Sunday, February 18, 2007

Is there touch of Dillinger in Stroger?

Is there touch of Dillinger in Stroger?
BY CAROL MARIN
February 18, 2007
Copyright by The Chicago Sun-Times



"So, tell me," the voice on the other end of the phone asked dryly, "is this Todd Stroger guy, like, worse than Dillinger?" It was my friend Steve Daley, a recovering Chicago journalist turned Washington, D.C., public relations honcho.

Even though Steve moved away years ago, he always reads Chicago papers, fascinated by the desperados who populate our politics. Unlike us, he can find dark humor in our plight since his tax dollars no longer swirl down Cook County's drain.

No, I told him, though Cook County Board President Todd Stroger is regularly skewered in news articles and columns (with the notable exceptions of this paper's election endorsement and the Tribune editorial board praising his budget cuts), a John Dillinger he is not.

But leader of the Gang That Couldn't Shoot Straight? Yes.

There is a swagger, an attitude, that emanates from Stroger's office on the fifth floor of the County Building. And it leaches through the system from the six-figure-salaried army of friends and family who constitute Stroger's inner circle, all the way down to the rank and file who make the smaller bucks.

I watched it in action in a most unexpected way last Thursday over at the county's Stroger Hospital, the place the poor go for treatment.

Sun-Times reporter Steve Patterson had just been arrested, and I raced over there.

Patterson is a fine, tough reporter but hardly a rude kind of guy. I couldn't imagine why he'd be handcuffed and detained, but he was.

Patterson was covering a demonstration of homeless people who wanted to have a word with the new head of the hospital, Dr. Robert Simon, promoted last month by Stroger.

About two dozen homeless were protesting not only Stroger's massive budget cuts to medical services, but also the discovery of a 12-year-old interview Simon gave to the Chicago Reader in August 1995.

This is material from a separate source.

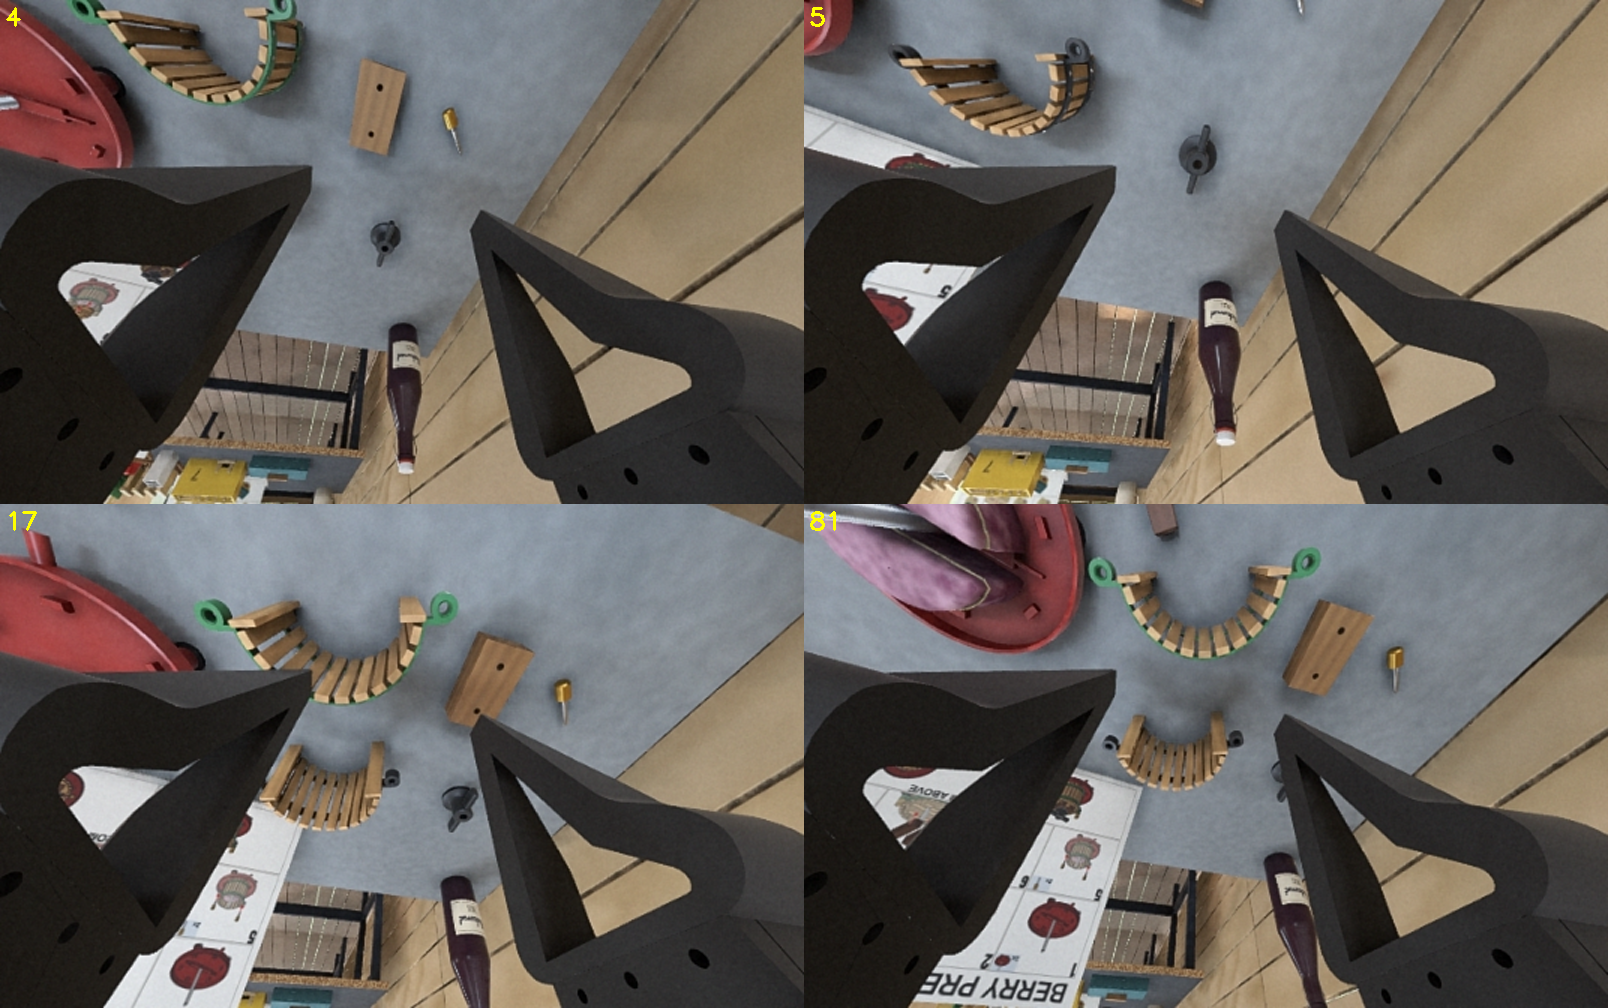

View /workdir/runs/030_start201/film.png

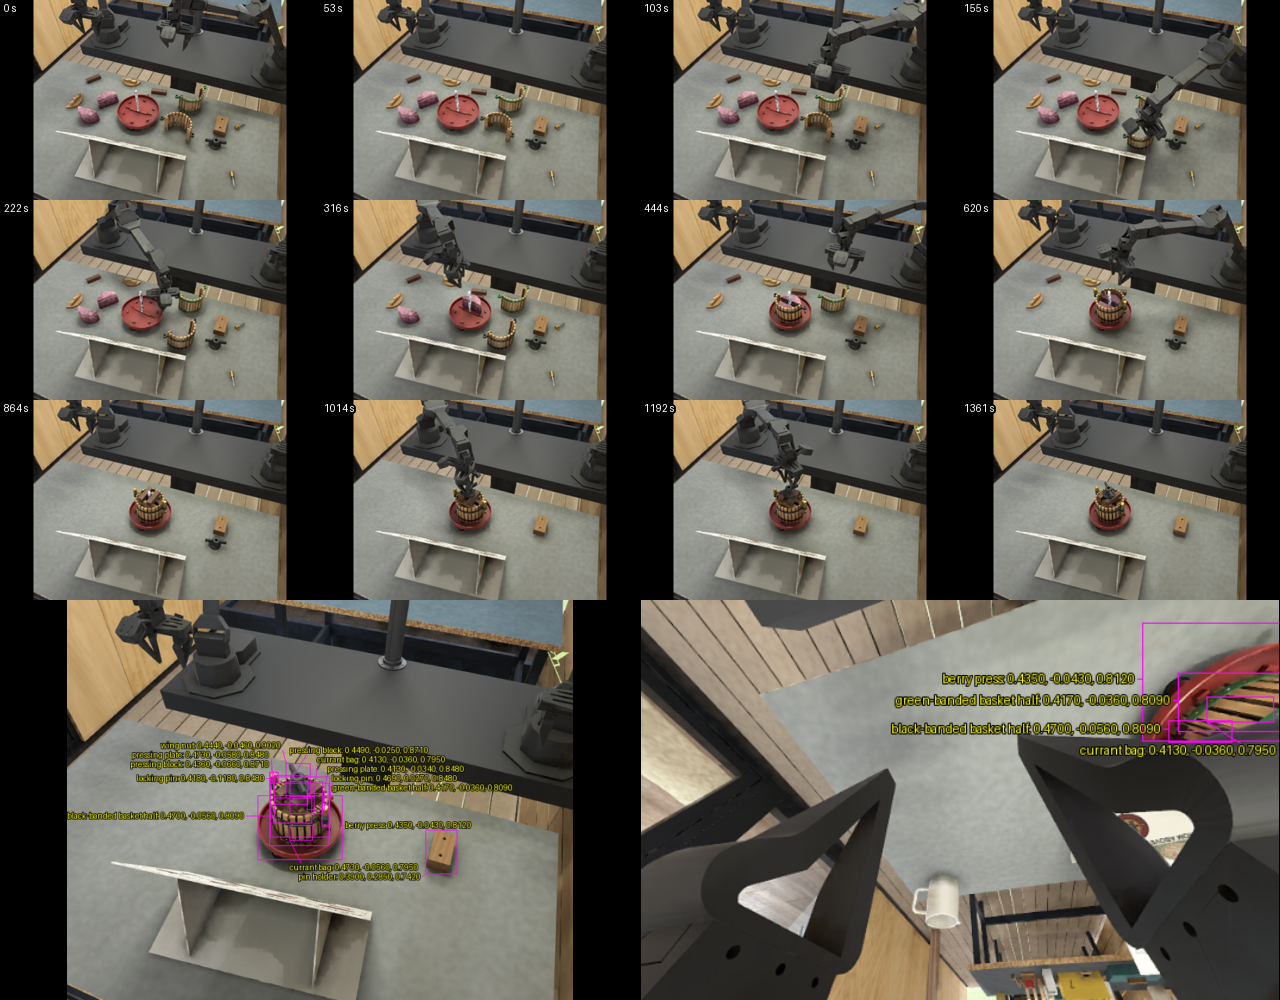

At the time, Simon was chairman of the Department of Emergency Medicine. In the Reader article, Simon is quoted as saying:

''I did not come here to help the bum on the street -- the alcoholic or drug addict . . . I didn't come here for 'the homeless' . . . I'm not a liberal. Die-hard liberals talk about 'the homeless.' If they actually saw what they're defending I don't think they'd be so die-hard. Most of the homeless really don't care about themselves or are psychiatrically impaired. . . . They could do things for themselves, but they won't. So who the hell cares about them?''

It's a very small part of a long article that also explores Simon's dedication to providing medical care to victims in war zones as well as his concern over the lack of health insurance in America. But it was these words that outraged Thursday's demonstrators, who chanted outside Simon's second-floor office.

Patterson was there, watching and taking notes, when hospital cops ordered, ''Cuff his ass.''

Isolated incident?

Not at all.

You need only read the list compiled by Sun-Times reporter Abdon Pallasch to understand that the hospital cops have been less of a police force and more of a goon squad since they were created in 1973. Not to mention a place where precinct workers from Stroger's 8th Ward have been rewarded with patronage jobs. They have been accused of roughing up a pregnant woman, an old man and TV reporters over the years, the county paying out millions in lawsuits as a result.

Even after the hospital cops were ordered to take the cuffs off Patterson, they were hardly subdued. I saw one of them jab his finger in the face of a 30-year veteran nurse clinician, Loretta Lim, angrily warning, ''I'm watching you, I'm watching you.'' Lim, in a white lab coat, was not part of the protest. She had simply stopped to talk to the homeless.

And I watched that same cop, who wasn't wearing any identification, yell at demonstrators who were standing in the freezing cold to talk to me.

What does any of this have to do with Stroger, who only six weeks ago inherited his father's job as president of the Cook County Board? Who along with it inherited the huge financial mess his father's administration left behind?

Examples are set at the top.

In the short six weeks that he's been in office, Stroger has behaved like an entitled brat. Private elevator. Entourage of bodyguards and coat holders.

He's handed big salaries and ridiculous raises to his relatives and friends, while deriding questions about his mostly undelineated 17 percent cuts in vital services to the poor. He's lacked the courage to face public criticism, skipping every public hearing on his budget where citizens were invited to attend. Hundreds showed up. Stroger never did.

Little wonder he was the lone elected official loudly booed at Barack Obama's recent rally.

No, in answer to my friend's question, Todd Stroger is no Dillinger.

Dillinger, at least, understood what he was doing.